If, on the other hand, Haley Republicans swing toward Biden, that would provide Democrats with a centrist counterweight to the progressive vote. So long as the White House is forced to depend on the feckless fringe left to make the difference in tipping-point states like Michigan, they’re stuck having to placate fringe-left positions on issues like Gaza and the border.

But if suddenly there are 10 million center-right votes moving out of Trump’s column and into Biden’s, the president can focus on keeping the middle happy on policy instead of the left. Progressives won’t go so far to spite him as to join forces with the populist right and support Trump in the aftermath. Uh, I think.

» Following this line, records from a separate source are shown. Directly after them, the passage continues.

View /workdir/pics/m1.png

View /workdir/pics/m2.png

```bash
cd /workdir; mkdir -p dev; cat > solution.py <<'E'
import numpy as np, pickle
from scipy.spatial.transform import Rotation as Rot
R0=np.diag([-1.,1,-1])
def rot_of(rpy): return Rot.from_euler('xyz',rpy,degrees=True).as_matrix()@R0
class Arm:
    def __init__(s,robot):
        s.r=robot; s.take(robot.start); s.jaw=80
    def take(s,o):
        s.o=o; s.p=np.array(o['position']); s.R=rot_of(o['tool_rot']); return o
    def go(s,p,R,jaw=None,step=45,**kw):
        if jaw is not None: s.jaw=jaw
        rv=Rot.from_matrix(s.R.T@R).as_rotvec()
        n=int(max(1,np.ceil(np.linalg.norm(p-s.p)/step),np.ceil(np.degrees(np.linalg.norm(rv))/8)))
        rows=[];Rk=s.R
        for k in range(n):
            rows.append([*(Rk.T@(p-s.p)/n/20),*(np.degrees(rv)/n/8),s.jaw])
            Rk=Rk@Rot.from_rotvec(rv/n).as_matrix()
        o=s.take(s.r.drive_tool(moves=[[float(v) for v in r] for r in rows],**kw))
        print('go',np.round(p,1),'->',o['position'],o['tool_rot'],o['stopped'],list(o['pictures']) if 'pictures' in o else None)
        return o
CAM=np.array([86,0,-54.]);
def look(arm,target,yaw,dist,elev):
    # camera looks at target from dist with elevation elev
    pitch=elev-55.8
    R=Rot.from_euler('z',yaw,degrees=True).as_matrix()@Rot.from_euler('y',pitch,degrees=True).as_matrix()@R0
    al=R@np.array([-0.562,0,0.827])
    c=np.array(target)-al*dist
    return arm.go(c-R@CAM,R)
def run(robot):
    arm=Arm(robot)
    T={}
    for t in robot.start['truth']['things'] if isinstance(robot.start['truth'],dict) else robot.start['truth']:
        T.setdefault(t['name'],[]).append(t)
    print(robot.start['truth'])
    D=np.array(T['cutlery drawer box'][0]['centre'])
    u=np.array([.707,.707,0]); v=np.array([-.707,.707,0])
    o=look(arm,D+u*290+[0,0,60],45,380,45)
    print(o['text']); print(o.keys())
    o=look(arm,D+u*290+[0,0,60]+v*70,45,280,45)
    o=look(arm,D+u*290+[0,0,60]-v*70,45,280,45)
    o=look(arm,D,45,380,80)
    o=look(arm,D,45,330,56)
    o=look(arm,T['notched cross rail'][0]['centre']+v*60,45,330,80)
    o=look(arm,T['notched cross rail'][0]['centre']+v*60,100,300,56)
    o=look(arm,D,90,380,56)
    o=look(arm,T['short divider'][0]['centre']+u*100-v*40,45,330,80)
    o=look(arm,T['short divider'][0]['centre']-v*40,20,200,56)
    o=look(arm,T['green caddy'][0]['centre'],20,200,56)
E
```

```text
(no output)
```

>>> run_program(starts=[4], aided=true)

Biden would be reelected and he’d owe Haley voters. How he’d repay them would remain to be seen, but staunch support for further Ukraine aid, some long-overdue security measures at the border, and a de facto promise of no coup attempts during his second term would be a good start.

The alternative is a candidate who commands a party that now often moves at his beck and call on policy and whose administration will be staffed with figures loyal not to the Constitution or to a policy vision, conservative or populist, but to him. In 2024 a vote for Trump is a vote for just that—Trump and his daily ignorant, selfish, and/or nationalist political whims, nothing less and certainly nothing more. A conservative’s vote is worth more than that. And it will do more good elsewhere.